If you now navigate to [http://host:1222](http://host:1222) with your web browser, you should see this result returned in JSON format:

[
  {
    "name": "Uncle Joe",
    "_id": "51cab335b7e1587508000001",
    "__v": 0
  }
]

The last two things to wire up are the update and delete methods:

exports.updateContact = function (req, res) {
  return ContactModel.findById(req.params.id, function (err, contact) {
    contact.name = req.body.name;
    contact.phone = req.body.phone;
    contact.save(function (err) {
      if (!err) {
        console.log('updated');
      } else {
        console.log(err);
      }
      res.send(contact);
    });
  });
};

exports.deleteContact = function (req, res) {
  return ContactModel.findById(req.params.id, function (err, contact) {
    return contact.remove(function (err) {
      if (!err) {
        console.log('removed');
        return res.send('');
      } else {
        console.log(err);
      }
    });
  });
};

Don’t forget to update index.js as well:

app.post('/contacts', contacts.addContact);
app.put('/contacts/:id', contacts.updateContact);
app.delete('/contacts/:id', contacts.deleteContact);

Time to test again.
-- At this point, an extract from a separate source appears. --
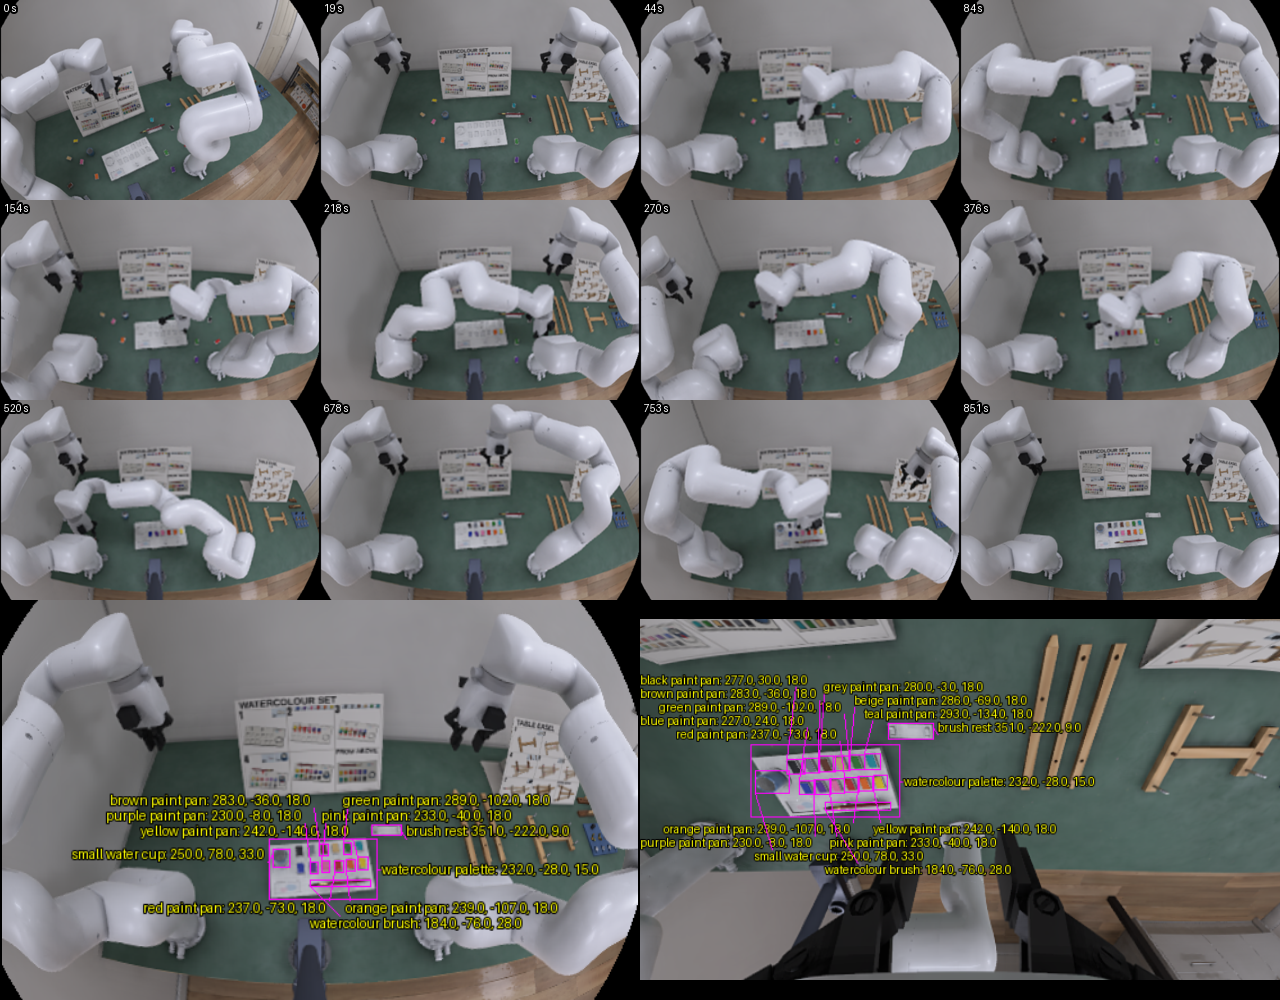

Run the following in your terminal: curl -i -X PUT -H 'Content-Type: application/json' -d '{"name":"Uncle Jack"}' [http://host:1222/contacts/put-the-id-here](http://host:1222/contacts/put-the-id-here). This should give you:

HTTP/1.1 200 OK
X-Powered-By: Express
Content-Type: application/json; charset=utf-8
Content-Length: 75
Date: Thu, 27 Jun 2013 10:01:53 GMT
Connection: keep-alive
{
  "name": "Uncle Jack",
  "_id": "51caaff064024e5608000001",
  "__v": 0
}

To verify the update worked, query for all contacts by running the curl statement from before.

Now let’s remove Uncle Jack: curl -i -X DELETE [http://host:1222/contacts/put-the-id-here](http://host:1222/contacts/put-the-id-here).

This produces only a ‘200 OK’ HTTP message:

HTTP/1.1 200 OK
X-Powered-By: Express
Content-Type: text/html; charset=utf-8
Content-Length: 0
Date: Thu, 27 Jun 2013 10:02:21 GMT
Connection: keep-alive

To verify the deletion worked, query for all contacts again (either via the terminal or your browser).